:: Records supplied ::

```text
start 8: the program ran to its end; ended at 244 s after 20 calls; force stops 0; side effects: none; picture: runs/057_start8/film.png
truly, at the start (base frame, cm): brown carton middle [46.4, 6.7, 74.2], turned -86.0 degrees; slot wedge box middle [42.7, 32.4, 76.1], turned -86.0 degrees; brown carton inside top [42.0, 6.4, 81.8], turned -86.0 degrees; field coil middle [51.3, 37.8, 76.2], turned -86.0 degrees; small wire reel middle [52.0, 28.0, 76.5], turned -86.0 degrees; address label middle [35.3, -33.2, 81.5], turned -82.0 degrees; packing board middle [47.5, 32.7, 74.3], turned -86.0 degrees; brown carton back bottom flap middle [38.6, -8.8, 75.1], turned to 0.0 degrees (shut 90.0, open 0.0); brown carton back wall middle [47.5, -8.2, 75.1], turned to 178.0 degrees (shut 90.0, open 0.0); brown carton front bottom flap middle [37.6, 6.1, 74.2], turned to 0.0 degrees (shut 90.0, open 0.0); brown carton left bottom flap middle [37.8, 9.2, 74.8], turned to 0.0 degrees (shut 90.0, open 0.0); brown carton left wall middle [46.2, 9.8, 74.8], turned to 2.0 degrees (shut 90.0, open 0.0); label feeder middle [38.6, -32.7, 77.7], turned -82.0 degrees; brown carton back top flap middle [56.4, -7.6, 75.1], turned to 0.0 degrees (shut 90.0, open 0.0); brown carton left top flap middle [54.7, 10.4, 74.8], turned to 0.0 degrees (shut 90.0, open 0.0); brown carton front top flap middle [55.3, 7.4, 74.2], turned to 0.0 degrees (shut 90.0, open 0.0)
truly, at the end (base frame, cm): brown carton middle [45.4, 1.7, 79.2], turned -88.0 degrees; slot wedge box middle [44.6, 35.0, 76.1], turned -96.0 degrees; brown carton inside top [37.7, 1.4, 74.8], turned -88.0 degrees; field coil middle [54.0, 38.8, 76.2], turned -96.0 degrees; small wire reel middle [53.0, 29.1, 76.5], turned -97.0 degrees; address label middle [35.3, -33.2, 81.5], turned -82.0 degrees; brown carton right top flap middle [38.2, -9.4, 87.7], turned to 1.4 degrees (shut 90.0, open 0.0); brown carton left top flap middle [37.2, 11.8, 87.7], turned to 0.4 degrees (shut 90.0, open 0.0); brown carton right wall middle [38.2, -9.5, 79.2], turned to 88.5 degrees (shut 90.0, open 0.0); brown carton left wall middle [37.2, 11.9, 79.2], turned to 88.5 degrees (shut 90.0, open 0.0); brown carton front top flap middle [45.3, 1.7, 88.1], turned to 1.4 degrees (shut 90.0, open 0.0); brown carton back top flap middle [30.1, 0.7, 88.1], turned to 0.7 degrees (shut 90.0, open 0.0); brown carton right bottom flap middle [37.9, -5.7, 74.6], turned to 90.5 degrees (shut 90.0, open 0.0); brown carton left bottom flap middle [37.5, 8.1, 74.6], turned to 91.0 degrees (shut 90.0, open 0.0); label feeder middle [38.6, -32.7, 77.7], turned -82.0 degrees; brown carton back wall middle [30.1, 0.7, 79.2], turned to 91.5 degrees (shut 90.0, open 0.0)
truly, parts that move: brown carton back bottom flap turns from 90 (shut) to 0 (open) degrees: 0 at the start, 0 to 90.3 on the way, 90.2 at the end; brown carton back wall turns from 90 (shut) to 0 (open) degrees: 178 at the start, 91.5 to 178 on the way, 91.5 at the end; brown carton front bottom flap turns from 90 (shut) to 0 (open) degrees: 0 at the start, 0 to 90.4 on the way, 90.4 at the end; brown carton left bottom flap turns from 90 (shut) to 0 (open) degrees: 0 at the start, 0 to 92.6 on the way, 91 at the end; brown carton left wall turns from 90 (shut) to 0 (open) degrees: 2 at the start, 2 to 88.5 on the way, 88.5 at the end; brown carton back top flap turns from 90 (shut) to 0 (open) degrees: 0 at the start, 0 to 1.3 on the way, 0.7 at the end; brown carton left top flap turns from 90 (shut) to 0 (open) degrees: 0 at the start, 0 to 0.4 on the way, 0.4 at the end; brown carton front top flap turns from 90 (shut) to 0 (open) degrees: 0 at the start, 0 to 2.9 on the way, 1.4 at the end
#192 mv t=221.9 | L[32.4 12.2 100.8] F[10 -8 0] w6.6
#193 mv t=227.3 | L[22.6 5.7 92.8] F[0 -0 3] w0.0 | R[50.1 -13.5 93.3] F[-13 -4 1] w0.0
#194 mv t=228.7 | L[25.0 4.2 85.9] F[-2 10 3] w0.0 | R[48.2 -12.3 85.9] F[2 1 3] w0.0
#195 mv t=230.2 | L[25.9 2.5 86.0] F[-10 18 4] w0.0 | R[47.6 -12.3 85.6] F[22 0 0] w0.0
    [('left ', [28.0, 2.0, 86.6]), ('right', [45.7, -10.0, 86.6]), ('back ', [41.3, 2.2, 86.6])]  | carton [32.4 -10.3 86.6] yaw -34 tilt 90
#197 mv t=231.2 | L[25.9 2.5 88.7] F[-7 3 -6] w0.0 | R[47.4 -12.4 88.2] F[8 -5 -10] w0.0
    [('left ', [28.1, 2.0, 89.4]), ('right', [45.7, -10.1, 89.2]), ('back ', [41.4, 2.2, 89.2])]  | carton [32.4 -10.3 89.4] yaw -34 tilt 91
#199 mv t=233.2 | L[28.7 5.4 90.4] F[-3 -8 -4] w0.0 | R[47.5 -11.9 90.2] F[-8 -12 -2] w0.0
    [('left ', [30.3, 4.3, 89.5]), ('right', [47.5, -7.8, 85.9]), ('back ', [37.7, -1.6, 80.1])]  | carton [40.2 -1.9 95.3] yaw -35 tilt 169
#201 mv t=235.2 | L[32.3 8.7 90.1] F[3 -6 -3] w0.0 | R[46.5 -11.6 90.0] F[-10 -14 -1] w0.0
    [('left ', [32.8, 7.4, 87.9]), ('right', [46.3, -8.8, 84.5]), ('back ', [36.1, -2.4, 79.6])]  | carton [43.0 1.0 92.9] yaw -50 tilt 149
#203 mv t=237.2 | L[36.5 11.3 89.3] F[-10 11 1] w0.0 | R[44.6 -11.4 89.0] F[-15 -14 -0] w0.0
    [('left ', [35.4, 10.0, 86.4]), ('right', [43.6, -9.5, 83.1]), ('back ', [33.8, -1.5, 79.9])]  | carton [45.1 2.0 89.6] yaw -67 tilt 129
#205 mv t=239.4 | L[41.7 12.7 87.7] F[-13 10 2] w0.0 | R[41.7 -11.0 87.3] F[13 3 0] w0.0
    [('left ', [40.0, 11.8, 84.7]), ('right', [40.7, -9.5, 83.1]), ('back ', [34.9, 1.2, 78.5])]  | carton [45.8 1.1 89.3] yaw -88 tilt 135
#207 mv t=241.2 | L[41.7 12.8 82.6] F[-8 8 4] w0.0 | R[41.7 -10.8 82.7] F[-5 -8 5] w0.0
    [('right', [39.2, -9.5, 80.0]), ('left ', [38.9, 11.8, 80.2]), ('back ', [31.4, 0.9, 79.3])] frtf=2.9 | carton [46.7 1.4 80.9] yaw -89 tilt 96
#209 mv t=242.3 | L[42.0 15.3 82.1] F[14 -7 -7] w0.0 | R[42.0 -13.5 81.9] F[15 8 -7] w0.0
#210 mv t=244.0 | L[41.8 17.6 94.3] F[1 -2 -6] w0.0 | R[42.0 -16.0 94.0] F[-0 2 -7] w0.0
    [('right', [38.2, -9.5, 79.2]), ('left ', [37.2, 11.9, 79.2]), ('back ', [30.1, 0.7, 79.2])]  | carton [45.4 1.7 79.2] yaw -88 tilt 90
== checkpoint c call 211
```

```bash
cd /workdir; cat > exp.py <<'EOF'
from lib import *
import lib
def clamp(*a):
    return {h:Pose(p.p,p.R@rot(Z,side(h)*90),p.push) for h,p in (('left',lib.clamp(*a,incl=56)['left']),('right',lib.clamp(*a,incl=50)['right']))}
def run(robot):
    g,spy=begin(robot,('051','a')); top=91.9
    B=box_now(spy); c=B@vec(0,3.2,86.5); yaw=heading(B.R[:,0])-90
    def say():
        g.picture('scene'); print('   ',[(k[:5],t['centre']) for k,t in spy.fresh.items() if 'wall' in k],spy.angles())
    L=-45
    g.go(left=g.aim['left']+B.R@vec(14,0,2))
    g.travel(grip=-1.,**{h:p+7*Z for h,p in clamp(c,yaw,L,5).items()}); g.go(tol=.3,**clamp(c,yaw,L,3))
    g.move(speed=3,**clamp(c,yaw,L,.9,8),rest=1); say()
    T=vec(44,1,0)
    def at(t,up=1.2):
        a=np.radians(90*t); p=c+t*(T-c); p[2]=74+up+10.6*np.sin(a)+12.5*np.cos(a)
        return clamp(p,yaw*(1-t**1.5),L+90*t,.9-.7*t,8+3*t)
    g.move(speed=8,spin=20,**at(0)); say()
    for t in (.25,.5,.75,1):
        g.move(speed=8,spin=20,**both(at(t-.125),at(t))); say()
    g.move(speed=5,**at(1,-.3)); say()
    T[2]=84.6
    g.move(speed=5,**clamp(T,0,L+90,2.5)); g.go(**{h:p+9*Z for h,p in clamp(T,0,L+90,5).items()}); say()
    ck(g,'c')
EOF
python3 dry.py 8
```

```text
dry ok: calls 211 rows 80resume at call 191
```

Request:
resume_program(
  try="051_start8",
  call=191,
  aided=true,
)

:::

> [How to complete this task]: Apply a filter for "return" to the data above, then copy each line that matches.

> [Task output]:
    return {h:Pose(p.p,p.R@rot(Z,side(h)*90),p.push) for h,p in (('left',lib.clamp(*a,incl=56)['left']),('right',lib.clamp(*a,incl=50)['right']))}
        return clamp(p,yaw*(1-t**1.5),L+90*t,.9-.7*t,8+3*t)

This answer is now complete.